Nucleotide BLAST

Функция и таксономия нуклеотидной последовательности

Для анализа была взята консенсусная последовательность из практикума 6.

Средством для определения функции и таксономии был выбран blastn, так как об исследуемой последовательности неизвестно ничего, и требуется предположить вид и функцию последовательности. Для этого нужно искать сколько-нибудь похожие гомологи. blastx и tblastx использовать нельзя, так как неизвестно, транслируется ли данная последовательность.

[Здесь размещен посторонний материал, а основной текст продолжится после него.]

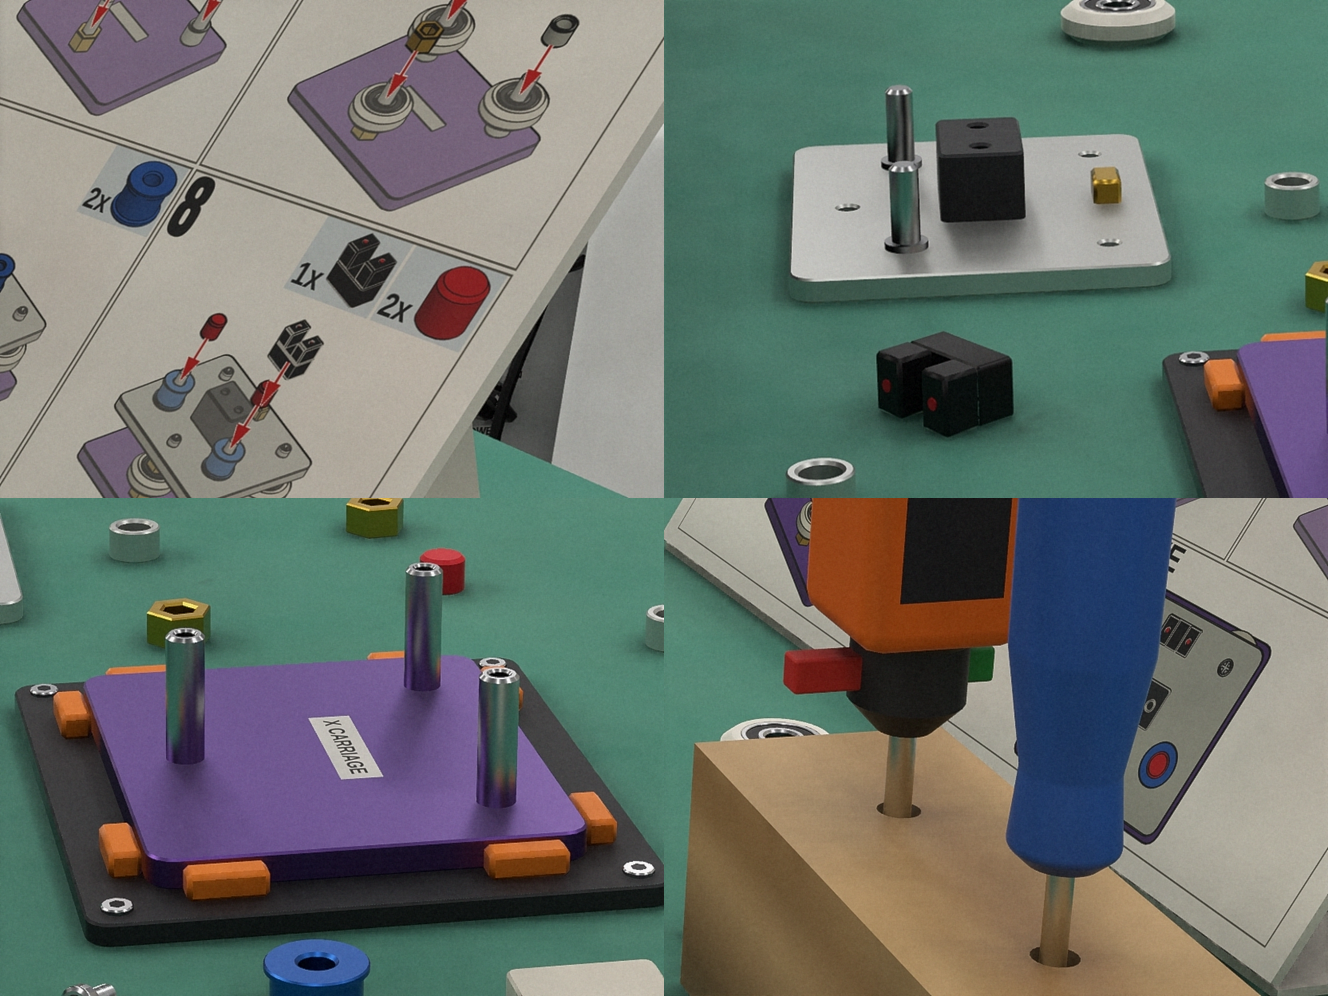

Были использованы общие параметры алгоритма по умолчанию: Max target sequences: 100, Expect threshold: 0.05, Word size: 11. Параметры вычисления счета выравнивания также были оставлены по умолчанию: совпадение: 2, несовпадение: -3, открытие инделя: 5, продолжение: 2. База данных: Nucleotide collection (nr/nt). Выдача доступна по ссылке.

Функция

Действительно, последовательность не кодирует какой-либо из белков. Согласно выдаче BlAST она однозначно определяется как фрагмент гена 18s рРНК (все находки).

Таксономия

Среди наиболее вероятных гомологов выделяются выравнивания, имеющие похожий счет и идентичность, с последовательносями из Pharyngocirrus tridentiger (две самых лучших находки для вида, четыре - для рода) и Saccocirrus sp. (21 находка) Таким образом, однозначно род и вид установить не удается, а семейство однозначно определяется как Saccocirridae (25 находок).

Гены белков в неаннотированной нуклеотидной последовательности

Для исследования был выбран контиг LNAT02000021.1 из генома большой панды (Ailuropoda melanoleuca) из практикума 7. В качестве средства для поиска гомологов был использован blastx, так как требуется найти гены, кодирующие реальные белки. По этой же причине поиск был осуществлен в базе данных Swiss-prot.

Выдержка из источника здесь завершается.